TBT in Antifoulingmitteln ist in Deutschland bei Schiffen mit einer Länge von weniger als 25 Metern (d.h. vorwiegend Binnenschiffe) bereits verboten. Das von der Internationalen Schifffahrtsorganisation (IMO) angestrebte Verwendungsverbot von zinnorganischen Verbindungen in Schiffsanstrichen ab 2003 und das Totalverbot ab 2008 sollen allerdings durch eine Konvention umgesetzt werden, die die Staaten ratifizieren müssen, damit sie in Kraft treten kann. Daher ist nicht absehbar, ab wann ein solches völkerrechtlich bindendes Verbot bestehen wird. Die Bundesregierung setzt sich für ein weltweites Anwendungsverbot von TBT ein.

Experten von Umwelt- und Industrieverbänden sowie Wissenschaftler erörtern im Rahmen der heutigen Anhörung Einsatz und Alternativen von zinnorganischen Verbindungen, zu denen auch TBT gehört. Bereits am Montag wurden auf einem Symposium des Umweltbundesamtes Fragen der toxischen und ökotoxischen Wirkungen von zinnorganischen Verbindungen diskutiert. Die Expertengespräche dienen der Vorbereitung von Maßnahmen, um einen ausreichenden Schutz der Bevölkerung vor gesundheitlichen Beeinträchtigungen zu gewährleisten und einen weiteren Eintrag dieser Chemikalien in die Umwelt zu verhindern. Denkbar sind aus Sicht des Bundesumweltministeriums u.a. Verwendungsverbote, freiwillige Minderungsmaßnahmen der Industrie bzw. Hoechstwerte für zinnorganische Verbindungen in Bedarfsgegenständen, Textilien und Lebensmitteln.

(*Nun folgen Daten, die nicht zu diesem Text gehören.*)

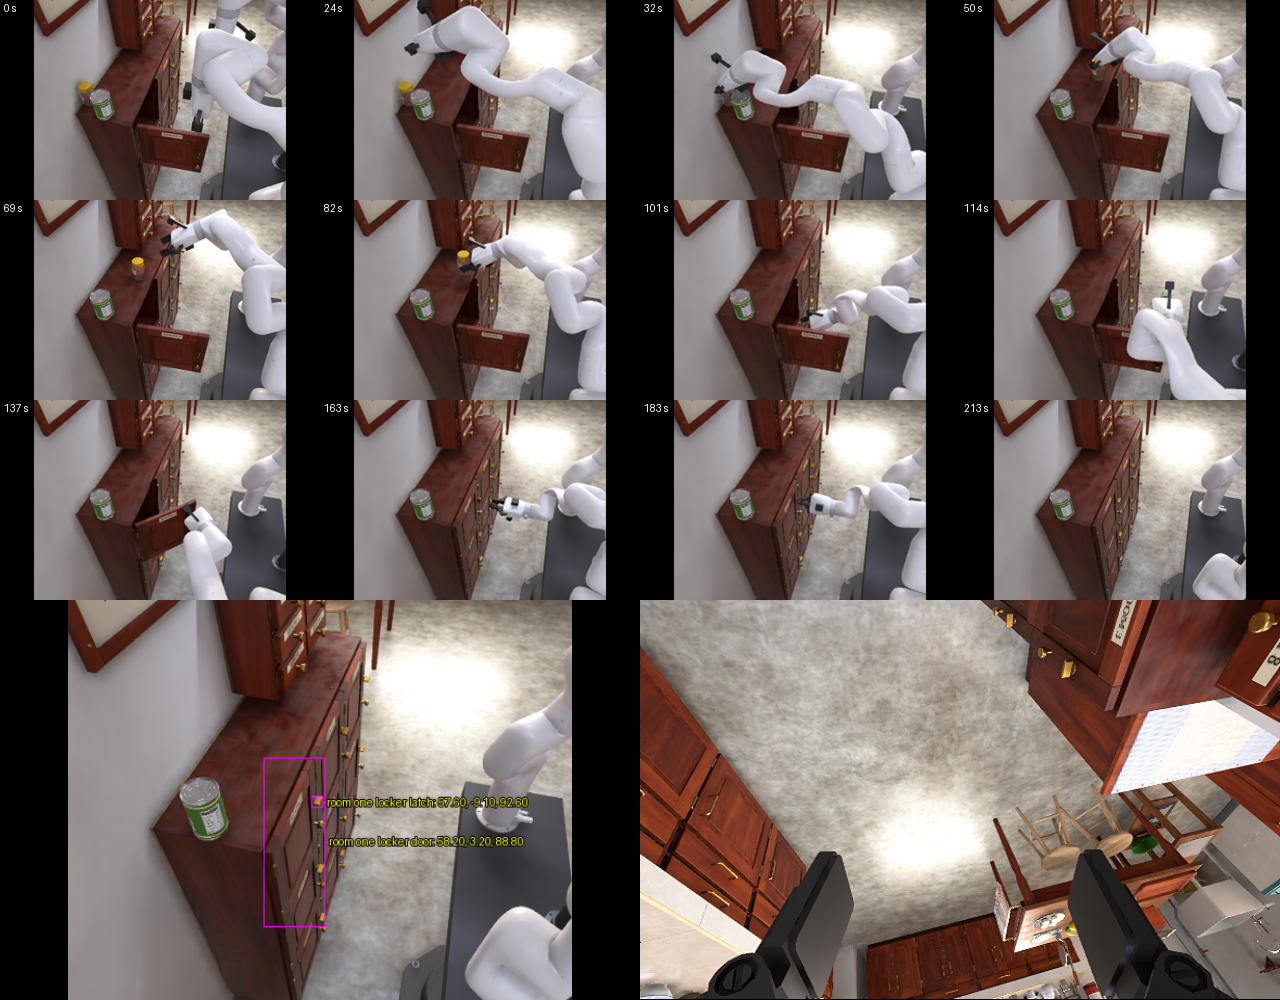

Bundesumweltminister Jürgen Trittin: "Die bislang existierenden und zum Teil bereits vorgeschlagenen Regelungen sind nicht umfassend und greifen nicht schnell genug, um Mensch und Umwelt effektiv vor den gefährlichen Wirkungen von zinnorganischen Verbindungen zu schützen. Wir stehen in der Pflicht, rasch zu handeln, bevor das Kind in den Brunnen gefallen ist und Menschen Schaden nehmen. Daher erwarte ich von den Expertengesprächen ausgehend vom aktuellen Wissensstand konkrete Hinweise, wie wir gegebenenfalls ordnungsrechtlich bzw. auf der Basis freiwilliger Selbstverpflichtungen der Industrie bei der Reduzierung von zinnorganischen Verbindungen weiter vorankommen. Ich hoffe dabei auf die Unterstützung der Wirtschaft. Darüber hinaus werde ich dieses Thema auch im Rahmen der EU-Umweltministertreffen aufgreifen, um eine internationale Lösung dieses Problems herbeizuführen."